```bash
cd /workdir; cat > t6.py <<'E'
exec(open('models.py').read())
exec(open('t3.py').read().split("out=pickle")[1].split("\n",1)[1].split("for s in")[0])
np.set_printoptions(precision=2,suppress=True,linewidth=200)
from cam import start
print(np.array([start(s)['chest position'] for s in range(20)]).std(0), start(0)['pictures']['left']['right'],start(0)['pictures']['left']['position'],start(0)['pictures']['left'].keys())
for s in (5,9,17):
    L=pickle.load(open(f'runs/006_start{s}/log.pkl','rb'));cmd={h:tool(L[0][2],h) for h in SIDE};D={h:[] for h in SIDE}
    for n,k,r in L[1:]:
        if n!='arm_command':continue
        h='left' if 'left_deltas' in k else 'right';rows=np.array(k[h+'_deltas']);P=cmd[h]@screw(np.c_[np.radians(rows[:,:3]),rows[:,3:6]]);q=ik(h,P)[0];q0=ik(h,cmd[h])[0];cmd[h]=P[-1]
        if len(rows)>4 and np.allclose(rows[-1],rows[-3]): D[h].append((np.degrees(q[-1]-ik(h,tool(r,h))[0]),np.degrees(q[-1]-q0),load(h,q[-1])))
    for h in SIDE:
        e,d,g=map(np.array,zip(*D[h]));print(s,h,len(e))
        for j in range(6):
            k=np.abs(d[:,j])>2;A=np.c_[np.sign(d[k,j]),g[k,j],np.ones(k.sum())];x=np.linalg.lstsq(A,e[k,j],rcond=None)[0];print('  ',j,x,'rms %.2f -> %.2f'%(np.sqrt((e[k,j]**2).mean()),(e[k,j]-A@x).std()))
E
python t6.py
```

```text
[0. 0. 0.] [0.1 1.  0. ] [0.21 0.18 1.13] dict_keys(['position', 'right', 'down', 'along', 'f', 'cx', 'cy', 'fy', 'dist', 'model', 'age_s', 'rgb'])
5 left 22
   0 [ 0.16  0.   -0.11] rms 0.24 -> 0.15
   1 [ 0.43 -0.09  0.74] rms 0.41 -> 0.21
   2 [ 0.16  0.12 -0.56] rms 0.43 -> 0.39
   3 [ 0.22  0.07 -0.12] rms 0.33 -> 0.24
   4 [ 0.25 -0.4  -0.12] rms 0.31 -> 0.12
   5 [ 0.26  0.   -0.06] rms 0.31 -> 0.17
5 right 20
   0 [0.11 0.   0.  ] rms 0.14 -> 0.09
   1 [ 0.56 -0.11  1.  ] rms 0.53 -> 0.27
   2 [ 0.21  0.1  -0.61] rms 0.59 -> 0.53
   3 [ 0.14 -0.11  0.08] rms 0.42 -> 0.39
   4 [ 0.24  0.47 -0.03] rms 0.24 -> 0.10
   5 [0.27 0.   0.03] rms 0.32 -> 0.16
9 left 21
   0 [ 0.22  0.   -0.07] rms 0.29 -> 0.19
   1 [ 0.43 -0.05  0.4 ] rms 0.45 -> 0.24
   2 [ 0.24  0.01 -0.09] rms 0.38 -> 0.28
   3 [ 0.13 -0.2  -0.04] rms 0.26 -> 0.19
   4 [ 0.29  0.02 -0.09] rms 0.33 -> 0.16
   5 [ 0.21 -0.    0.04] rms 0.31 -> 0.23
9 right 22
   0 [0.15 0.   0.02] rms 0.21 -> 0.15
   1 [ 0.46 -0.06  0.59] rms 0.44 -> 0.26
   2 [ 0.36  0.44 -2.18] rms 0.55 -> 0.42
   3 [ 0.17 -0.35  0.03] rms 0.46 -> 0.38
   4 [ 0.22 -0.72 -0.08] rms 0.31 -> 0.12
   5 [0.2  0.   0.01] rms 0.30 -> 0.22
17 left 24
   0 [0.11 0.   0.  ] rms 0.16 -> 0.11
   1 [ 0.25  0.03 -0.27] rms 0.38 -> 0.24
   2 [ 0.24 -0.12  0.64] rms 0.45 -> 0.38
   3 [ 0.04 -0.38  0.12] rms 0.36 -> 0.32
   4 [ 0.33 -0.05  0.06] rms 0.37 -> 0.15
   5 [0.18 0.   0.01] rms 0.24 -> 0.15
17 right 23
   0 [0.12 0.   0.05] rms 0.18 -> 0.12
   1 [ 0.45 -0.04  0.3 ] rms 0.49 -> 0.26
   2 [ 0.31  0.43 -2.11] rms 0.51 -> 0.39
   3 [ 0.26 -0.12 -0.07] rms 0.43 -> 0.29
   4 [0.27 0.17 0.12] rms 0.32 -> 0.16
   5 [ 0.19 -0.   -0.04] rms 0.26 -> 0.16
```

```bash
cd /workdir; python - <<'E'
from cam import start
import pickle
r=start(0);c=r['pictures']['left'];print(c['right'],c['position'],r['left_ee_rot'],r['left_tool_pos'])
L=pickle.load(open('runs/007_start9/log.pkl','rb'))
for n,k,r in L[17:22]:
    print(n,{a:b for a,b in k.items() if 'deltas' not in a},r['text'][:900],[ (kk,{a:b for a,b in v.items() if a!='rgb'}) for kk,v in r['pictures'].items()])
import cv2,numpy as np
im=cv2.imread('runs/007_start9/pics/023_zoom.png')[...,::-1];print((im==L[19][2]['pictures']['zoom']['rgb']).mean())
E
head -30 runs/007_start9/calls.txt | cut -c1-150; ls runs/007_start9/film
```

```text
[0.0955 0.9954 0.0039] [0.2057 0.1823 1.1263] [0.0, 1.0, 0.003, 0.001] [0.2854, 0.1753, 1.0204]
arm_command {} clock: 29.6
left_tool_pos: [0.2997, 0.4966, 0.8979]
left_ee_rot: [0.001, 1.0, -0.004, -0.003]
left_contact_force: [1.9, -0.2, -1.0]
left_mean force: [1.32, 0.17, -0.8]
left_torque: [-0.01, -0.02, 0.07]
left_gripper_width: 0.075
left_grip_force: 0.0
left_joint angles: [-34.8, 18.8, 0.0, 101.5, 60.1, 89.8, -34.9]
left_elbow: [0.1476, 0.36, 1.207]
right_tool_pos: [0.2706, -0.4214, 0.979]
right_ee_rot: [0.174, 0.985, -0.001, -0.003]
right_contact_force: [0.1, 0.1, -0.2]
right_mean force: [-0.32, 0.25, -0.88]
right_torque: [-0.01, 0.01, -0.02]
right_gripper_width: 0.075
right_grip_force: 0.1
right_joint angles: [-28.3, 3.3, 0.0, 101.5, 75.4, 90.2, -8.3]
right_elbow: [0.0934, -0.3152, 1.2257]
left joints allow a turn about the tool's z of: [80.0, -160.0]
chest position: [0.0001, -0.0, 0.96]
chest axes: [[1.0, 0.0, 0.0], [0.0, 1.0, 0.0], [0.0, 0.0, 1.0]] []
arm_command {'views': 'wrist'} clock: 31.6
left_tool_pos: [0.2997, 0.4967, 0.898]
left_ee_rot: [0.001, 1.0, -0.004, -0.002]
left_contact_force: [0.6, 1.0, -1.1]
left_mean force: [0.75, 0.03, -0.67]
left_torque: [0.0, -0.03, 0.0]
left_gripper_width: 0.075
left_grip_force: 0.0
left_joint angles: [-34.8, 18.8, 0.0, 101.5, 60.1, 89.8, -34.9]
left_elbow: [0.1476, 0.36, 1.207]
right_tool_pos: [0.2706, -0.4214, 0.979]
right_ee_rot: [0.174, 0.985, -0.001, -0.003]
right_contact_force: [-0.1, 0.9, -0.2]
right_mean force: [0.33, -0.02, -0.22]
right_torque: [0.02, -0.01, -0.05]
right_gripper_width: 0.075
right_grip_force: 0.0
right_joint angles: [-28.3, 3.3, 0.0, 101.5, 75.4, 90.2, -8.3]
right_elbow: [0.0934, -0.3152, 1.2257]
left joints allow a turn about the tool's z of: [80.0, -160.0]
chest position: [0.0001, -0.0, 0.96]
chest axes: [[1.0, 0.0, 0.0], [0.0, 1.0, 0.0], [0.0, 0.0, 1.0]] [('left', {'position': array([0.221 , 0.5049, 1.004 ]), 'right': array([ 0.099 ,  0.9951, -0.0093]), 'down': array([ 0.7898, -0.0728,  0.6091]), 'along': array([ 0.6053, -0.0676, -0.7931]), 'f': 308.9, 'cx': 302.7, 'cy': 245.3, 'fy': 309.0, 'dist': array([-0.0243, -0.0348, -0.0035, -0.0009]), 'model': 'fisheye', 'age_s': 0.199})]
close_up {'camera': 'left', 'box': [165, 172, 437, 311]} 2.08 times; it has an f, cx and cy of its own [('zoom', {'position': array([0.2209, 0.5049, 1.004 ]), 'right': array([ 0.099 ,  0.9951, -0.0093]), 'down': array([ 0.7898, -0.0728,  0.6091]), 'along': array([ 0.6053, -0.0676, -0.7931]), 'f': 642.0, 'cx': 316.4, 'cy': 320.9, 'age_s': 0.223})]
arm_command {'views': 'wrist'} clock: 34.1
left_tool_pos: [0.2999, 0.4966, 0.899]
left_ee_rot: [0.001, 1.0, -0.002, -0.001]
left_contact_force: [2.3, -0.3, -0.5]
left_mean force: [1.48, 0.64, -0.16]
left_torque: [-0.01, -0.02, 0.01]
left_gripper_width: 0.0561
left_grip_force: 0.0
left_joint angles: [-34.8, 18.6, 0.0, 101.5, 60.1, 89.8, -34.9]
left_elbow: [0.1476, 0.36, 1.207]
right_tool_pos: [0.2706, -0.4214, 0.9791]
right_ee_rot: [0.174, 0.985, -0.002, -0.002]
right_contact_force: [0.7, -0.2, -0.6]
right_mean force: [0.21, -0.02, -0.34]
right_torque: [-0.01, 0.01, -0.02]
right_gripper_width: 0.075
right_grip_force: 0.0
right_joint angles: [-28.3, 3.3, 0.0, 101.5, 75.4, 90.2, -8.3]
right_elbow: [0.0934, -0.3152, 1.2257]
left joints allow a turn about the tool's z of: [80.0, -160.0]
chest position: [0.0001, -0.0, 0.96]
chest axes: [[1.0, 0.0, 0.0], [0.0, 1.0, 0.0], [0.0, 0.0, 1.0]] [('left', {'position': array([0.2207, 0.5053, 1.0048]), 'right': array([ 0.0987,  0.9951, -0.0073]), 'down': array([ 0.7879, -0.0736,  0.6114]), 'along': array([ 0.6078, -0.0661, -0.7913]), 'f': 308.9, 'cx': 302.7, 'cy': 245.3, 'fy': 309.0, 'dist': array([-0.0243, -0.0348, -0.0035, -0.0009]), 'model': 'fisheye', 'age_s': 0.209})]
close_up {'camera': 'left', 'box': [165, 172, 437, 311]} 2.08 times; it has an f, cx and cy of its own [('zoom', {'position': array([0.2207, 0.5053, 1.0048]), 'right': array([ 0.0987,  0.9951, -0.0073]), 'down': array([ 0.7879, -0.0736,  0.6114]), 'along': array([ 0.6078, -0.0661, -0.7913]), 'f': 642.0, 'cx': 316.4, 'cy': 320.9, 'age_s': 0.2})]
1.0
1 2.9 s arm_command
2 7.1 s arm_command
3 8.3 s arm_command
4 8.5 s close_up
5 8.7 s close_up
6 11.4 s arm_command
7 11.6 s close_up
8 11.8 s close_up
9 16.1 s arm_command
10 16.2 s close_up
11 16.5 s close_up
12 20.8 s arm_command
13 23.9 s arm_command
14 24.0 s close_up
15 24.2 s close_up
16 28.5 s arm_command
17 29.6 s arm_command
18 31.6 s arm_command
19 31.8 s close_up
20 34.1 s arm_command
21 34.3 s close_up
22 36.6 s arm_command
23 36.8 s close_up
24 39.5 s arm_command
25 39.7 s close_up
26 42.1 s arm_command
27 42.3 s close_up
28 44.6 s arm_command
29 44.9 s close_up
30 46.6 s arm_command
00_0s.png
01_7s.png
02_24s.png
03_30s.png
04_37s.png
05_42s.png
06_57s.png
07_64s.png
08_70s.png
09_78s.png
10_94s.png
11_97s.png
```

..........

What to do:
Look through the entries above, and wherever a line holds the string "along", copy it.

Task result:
[0. 0. 0.] [0.1 1.  0. ] [0.21 0.18 1.13] dict_keys(['position', 'right', 'down', 'along', 'f', 'cx', 'cy', 'fy', 'dist', 'model', 'age_s', 'rgb'])
chest axes: [[1.0, 0.0, 0.0], [0.0, 1.0, 0.0], [0.0, 0.0, 1.0]] [('left', {'position': array([0.221 , 0.5049, 1.004 ]), 'right': array([ 0.099 ,  0.9951, -0.0093]), 'down': array([ 0.7898, -0.0728,  0.6091]), 'along': array([ 0.6053, -0.0676, -0.7931]), 'f': 308.9, 'cx': 302.7, 'cy': 245.3, 'fy': 309.0, 'dist': array([-0.0243, -0.0348, -0.0035, -0.0009]), 'model': 'fisheye', 'age_s': 0.199})]
close_up {'camera': 'left', 'box': [165, 172, 437, 311]} 2.08 times; it has an f, cx and cy of its own [('zoom', {'position': array([0.2209, 0.5049, 1.004 ]), 'right': array([ 0.099 ,  0.9951, -0.0093]), 'down': array([ 0.7898, -0.0728,  0.6091]), 'along': array([ 0.6053, -0.0676, -0.7931]), 'f': 642.0, 'cx': 316.4, 'cy': 320.9, 'age_s': 0.223})]
chest axes: [[1.0, 0.0, 0.0], [0.0, 1.0, 0.0], [0.0, 0.0, 1.0]] [('left', {'position': array([0.2207, 0.5053, 1.0048]), 'right': array([ 0.0987,  0.9951, -0.0073]), 'down': array([ 0.7879, -0.0736,  0.6114]), 'along': array([ 0.6078, -0.0661, -0.7913]), 'f': 308.9, 'cx': 302.7, 'cy': 245.3, 'fy': 309.0, 'dist': array([-0.0243, -0.0348, -0.0035, -0.0009]), 'model': 'fisheye', 'age_s': 0.209})]
close_up {'camera': 'left', 'box': [165, 172, 437, 311]} 2.08 times; it has an f, cx and cy of its own [('zoom', {'position': array([0.2207, 0.5053, 1.0048]), 'right': array([ 0.0987,  0.9951, -0.0073]), 'down': array([ 0.7879, -0.0736,  0.6114]), 'along': array([ 0.6078, -0.0661, -0.7913]), 'f': 642.0, 'cx': 316.4, 'cy': 320.9, 'age_s': 0.2})]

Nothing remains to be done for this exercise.